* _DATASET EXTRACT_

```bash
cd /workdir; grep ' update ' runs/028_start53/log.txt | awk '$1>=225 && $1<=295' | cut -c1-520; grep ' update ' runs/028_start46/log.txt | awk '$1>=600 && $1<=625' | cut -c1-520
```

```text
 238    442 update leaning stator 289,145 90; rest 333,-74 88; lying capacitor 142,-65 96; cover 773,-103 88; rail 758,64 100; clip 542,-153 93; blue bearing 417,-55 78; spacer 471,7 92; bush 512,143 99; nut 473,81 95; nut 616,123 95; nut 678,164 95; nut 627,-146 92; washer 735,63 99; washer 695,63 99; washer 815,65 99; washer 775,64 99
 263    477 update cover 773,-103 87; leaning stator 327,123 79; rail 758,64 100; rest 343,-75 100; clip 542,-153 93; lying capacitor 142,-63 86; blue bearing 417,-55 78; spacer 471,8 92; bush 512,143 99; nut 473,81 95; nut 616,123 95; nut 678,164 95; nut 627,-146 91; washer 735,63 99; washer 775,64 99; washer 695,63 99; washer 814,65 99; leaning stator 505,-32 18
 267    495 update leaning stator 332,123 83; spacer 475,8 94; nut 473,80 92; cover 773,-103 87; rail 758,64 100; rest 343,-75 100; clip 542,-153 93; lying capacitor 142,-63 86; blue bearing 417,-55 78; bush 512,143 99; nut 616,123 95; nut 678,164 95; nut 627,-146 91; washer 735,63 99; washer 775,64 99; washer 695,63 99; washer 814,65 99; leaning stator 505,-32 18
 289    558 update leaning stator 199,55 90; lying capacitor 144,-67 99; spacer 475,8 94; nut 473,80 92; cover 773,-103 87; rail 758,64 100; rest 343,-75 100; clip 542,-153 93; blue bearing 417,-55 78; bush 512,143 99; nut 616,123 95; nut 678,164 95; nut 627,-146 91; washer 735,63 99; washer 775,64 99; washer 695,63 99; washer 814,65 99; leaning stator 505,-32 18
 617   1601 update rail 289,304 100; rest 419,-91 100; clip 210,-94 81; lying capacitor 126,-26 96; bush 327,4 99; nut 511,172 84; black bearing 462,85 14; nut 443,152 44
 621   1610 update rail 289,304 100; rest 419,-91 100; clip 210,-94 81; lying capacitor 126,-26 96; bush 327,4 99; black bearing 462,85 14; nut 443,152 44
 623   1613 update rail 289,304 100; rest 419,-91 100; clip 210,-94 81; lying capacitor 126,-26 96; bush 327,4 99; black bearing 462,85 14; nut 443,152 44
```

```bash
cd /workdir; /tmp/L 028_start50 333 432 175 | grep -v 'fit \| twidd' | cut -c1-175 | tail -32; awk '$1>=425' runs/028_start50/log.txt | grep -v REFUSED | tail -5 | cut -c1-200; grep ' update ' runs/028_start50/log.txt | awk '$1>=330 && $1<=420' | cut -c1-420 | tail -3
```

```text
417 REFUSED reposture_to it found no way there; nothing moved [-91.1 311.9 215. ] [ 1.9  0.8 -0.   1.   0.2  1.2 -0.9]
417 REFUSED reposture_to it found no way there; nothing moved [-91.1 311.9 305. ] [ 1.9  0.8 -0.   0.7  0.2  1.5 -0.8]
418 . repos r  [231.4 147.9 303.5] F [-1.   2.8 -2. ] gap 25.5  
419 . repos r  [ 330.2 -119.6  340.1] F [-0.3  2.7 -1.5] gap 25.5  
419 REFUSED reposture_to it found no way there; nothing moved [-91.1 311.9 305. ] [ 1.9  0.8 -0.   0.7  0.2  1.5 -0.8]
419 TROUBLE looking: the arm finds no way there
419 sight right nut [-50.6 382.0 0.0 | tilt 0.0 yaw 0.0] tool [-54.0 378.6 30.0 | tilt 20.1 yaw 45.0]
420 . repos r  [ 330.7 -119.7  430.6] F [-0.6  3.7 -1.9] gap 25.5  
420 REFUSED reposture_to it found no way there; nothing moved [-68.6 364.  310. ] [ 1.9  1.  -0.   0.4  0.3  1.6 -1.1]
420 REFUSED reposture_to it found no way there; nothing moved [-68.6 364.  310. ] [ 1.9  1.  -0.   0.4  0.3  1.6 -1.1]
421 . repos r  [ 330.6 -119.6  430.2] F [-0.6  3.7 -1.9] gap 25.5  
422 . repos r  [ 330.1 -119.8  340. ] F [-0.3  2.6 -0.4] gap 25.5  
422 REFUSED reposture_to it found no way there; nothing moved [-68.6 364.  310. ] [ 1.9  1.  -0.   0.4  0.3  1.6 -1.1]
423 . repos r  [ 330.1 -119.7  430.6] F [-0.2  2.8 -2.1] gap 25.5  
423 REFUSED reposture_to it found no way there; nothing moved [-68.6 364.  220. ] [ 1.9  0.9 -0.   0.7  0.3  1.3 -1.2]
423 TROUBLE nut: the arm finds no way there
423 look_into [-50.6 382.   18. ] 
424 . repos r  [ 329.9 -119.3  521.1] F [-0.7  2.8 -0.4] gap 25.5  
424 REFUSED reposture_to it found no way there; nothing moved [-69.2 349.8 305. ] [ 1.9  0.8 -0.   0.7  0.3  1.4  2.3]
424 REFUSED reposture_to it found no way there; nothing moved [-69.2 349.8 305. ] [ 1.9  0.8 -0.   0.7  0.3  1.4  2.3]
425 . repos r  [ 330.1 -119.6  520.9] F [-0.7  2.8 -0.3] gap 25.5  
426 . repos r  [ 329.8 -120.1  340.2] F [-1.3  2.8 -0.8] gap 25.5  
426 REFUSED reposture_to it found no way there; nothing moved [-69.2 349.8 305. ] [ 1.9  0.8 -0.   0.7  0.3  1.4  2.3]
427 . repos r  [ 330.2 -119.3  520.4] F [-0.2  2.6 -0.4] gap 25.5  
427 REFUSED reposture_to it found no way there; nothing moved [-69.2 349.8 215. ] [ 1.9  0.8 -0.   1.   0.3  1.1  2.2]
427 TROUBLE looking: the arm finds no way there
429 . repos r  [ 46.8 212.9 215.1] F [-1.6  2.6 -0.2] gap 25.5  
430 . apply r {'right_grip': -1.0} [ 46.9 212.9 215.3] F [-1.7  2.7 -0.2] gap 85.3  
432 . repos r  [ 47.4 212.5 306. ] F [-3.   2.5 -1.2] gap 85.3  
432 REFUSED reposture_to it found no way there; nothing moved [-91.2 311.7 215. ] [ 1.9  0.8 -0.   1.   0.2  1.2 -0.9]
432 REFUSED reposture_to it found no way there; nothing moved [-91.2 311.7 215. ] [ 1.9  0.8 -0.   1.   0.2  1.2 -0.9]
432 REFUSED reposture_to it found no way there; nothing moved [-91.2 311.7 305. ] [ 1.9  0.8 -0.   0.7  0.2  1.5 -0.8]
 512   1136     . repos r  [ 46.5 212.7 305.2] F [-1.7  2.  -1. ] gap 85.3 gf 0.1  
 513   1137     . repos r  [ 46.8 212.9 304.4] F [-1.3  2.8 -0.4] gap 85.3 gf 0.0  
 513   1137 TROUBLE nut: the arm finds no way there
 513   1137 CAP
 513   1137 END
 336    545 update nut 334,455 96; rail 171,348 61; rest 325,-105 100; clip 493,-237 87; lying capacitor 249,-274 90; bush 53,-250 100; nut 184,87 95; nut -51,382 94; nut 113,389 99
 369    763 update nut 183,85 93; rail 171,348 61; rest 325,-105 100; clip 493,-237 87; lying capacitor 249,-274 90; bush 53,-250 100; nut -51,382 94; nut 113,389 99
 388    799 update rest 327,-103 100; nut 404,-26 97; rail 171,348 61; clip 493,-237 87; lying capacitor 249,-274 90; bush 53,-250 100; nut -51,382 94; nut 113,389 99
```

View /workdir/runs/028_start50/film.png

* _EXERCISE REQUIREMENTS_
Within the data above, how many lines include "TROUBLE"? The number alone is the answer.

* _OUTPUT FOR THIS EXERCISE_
4